Things already done this morning:
* Downloaded, installed, and synced a new todo list application for my phone and main computer, and had it put its information on the desktop.
* Resized font sizes of the podcast and task list displays on the desktop so they don’t interfere with one another. Also realized I need to listen to some freaking podcasts.
* Found my birth certificate so that I can go apply for a passport tomorrow.

Things I need to do this morning:
* (cut for length)

No Lazy Here

For the first time in a very long time, my list of tasks for the coming week is silly-long. Heck, today was insanely busy, and that included a lot of “wait, I need to do this too” and “holy crap must find wi-fi” moments. Of course, the chaos I dealt with today is dwarfed by the balancing act I’ll be doing tomorrow. Still, the end result wound up being more than a little worth it.

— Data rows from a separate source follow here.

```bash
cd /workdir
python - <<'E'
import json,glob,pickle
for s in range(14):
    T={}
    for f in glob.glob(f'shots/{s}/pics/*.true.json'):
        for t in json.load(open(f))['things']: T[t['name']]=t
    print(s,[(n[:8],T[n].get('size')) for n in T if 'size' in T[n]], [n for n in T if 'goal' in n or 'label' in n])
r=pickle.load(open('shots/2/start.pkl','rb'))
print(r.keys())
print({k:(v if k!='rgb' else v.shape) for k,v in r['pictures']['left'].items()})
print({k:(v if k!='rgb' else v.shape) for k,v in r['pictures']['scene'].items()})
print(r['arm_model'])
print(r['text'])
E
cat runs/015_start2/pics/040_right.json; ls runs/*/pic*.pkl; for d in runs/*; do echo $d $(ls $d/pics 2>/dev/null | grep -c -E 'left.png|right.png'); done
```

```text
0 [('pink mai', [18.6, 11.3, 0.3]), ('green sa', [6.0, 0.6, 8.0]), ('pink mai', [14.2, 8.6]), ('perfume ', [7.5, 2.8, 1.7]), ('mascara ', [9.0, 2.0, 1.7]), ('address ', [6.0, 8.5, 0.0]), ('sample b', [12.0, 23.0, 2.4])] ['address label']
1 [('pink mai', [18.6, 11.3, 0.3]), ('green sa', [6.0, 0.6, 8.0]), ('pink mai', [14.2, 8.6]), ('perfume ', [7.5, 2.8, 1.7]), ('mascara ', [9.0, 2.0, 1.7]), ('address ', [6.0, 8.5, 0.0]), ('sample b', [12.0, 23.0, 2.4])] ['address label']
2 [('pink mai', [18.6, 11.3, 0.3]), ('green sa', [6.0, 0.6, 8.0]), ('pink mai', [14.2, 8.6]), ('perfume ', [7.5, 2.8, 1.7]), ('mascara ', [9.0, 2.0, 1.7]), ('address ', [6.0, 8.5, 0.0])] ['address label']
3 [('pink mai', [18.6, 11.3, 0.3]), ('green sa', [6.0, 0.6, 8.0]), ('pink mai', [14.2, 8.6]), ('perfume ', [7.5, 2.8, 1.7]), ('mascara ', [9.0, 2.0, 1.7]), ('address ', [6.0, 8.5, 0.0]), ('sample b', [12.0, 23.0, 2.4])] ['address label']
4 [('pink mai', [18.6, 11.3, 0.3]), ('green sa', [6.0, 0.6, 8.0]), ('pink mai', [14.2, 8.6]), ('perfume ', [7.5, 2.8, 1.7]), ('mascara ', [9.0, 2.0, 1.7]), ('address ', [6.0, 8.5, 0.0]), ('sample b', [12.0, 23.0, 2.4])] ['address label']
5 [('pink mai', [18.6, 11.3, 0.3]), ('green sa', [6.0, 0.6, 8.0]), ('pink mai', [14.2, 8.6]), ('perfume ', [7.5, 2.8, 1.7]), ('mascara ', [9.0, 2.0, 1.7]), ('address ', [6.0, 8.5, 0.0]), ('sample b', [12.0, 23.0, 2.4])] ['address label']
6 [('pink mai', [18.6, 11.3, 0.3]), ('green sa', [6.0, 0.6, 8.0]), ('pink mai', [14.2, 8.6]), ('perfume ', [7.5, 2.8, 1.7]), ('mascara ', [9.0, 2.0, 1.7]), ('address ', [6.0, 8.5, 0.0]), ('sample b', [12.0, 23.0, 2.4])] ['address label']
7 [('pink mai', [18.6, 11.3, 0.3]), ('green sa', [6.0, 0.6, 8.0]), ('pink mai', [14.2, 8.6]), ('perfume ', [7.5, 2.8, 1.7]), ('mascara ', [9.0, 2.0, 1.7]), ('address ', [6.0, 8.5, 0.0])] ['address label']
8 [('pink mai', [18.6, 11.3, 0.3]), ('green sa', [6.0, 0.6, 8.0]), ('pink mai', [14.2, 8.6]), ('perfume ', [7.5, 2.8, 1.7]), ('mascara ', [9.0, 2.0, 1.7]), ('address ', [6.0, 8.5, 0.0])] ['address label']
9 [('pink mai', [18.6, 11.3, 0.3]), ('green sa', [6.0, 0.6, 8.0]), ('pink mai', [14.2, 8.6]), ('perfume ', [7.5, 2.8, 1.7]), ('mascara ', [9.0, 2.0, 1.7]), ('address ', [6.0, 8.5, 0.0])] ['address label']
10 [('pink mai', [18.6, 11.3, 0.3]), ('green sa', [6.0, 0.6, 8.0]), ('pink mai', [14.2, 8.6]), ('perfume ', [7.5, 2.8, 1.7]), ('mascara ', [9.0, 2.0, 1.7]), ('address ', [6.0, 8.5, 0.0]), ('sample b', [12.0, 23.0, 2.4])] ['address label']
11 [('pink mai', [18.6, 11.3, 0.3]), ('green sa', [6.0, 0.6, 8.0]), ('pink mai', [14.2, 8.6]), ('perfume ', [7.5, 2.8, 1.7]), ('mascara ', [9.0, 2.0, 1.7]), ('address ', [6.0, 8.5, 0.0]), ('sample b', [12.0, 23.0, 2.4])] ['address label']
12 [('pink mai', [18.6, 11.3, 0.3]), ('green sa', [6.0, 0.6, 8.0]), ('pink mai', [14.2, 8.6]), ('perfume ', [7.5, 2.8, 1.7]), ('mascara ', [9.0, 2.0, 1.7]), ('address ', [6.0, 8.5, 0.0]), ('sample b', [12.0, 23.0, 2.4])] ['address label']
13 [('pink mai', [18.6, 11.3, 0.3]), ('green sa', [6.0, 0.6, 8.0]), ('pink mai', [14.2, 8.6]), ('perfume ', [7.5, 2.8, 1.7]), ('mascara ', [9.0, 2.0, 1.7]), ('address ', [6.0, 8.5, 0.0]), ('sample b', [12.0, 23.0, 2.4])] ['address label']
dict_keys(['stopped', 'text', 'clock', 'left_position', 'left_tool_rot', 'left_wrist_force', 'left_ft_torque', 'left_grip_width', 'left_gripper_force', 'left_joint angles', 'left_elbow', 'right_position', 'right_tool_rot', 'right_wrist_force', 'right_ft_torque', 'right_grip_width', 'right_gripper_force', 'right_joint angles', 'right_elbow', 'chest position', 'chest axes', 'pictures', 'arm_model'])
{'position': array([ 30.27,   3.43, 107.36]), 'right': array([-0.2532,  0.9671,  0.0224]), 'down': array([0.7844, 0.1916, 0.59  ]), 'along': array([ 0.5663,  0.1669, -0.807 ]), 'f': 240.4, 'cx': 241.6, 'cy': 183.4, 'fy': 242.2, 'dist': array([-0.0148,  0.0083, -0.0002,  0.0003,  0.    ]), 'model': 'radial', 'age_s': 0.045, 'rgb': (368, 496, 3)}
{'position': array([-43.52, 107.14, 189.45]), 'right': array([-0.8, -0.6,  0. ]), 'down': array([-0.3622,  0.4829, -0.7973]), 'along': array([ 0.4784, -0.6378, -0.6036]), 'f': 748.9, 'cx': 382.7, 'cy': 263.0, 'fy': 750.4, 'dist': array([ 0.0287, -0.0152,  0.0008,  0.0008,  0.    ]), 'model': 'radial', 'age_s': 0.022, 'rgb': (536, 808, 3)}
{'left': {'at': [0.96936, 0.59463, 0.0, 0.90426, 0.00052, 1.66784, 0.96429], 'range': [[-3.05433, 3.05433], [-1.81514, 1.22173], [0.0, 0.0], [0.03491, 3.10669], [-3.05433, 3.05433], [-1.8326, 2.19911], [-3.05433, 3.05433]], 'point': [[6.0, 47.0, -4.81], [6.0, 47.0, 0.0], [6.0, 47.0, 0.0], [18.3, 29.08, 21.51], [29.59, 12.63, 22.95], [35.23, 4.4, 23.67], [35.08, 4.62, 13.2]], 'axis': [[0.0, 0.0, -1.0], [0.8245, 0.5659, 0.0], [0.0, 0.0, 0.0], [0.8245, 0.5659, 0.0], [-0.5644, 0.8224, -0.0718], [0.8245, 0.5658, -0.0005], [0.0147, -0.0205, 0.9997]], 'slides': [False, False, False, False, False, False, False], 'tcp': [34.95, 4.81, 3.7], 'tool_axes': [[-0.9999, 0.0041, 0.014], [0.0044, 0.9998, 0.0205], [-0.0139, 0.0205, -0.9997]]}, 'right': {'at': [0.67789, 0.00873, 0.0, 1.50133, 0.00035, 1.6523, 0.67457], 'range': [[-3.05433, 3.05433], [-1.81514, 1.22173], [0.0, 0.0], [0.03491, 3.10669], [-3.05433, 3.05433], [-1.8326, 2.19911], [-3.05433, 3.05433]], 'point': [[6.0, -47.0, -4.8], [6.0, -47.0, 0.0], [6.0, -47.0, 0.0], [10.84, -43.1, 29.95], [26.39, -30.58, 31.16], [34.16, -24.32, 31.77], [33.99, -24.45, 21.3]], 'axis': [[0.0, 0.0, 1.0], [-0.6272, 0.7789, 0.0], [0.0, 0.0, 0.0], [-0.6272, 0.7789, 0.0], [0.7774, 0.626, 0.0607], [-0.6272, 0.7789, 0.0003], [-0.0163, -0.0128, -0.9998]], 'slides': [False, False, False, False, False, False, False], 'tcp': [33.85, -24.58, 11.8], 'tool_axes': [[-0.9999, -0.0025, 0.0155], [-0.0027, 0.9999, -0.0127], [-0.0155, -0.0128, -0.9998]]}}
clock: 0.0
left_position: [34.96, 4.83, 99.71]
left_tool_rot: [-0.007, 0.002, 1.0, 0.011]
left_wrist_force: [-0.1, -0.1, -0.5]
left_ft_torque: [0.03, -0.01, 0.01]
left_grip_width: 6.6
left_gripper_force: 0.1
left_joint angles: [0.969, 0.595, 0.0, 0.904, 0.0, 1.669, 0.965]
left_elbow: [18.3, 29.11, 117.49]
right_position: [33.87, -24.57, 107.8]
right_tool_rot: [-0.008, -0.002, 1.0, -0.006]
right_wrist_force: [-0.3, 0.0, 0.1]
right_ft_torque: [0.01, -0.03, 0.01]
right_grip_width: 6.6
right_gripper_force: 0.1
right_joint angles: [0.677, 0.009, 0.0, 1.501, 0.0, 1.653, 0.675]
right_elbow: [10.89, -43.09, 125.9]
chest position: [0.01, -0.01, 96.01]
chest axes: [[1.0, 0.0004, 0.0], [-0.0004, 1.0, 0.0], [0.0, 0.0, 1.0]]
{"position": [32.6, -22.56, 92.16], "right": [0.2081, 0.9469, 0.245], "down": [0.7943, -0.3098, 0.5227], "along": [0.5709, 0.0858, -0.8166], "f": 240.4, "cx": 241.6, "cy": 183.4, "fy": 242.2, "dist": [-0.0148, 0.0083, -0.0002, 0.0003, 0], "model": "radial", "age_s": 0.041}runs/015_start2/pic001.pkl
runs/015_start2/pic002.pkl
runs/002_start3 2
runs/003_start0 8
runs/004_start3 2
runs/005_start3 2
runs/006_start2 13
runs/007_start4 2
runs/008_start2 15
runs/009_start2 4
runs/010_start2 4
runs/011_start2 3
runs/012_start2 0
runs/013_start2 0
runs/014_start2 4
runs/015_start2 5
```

I’ve not done any serious, hard-core gaming for well over a week now. I’m starting to get the shakes because of it, I think…

Balancing Act

Ever read more than one book at a time? Not, you know, with one in each hand. Dual-wielding books would be kind of obsessive and a little weird. I mean, reading a chapter of one, then jumping to another. It’s less weird than the fiction-akimbo scenario above, but still weird, particularly when your long-term memory starts to get fuzzy and blends the two books together. Weird, but funny, particularly when you fuse steampunk-alternate-historical-fiction and young-adult-coming-of-age with very-old-far-future-scifi.

When the brass automaton dumped Kyle because he wasn’t willing to go to the Sea of Tranquility on Saturday evening, I almost cried. Really.

Say It, Don’t… Well, Okay, Yes, Say It AND Spray It

I’ve been keeping myself busy this week with a lot of household projects, but in between mending things and breaking others I’ve had the opportunity to get some primer on my miniature armies. Well, one of them. I ran out of black primer just now, about a tiny way into the first major unit of the secondary army. (They started out as my “primary” army, but I wound up building up the other one pretty quickly as it seemed to be less massive of a numerical investment.) In any event, it’s pretty much assumed that I’m hooked now, and I’m eagerly awaiting the coming of spring so that I can prime up the rest.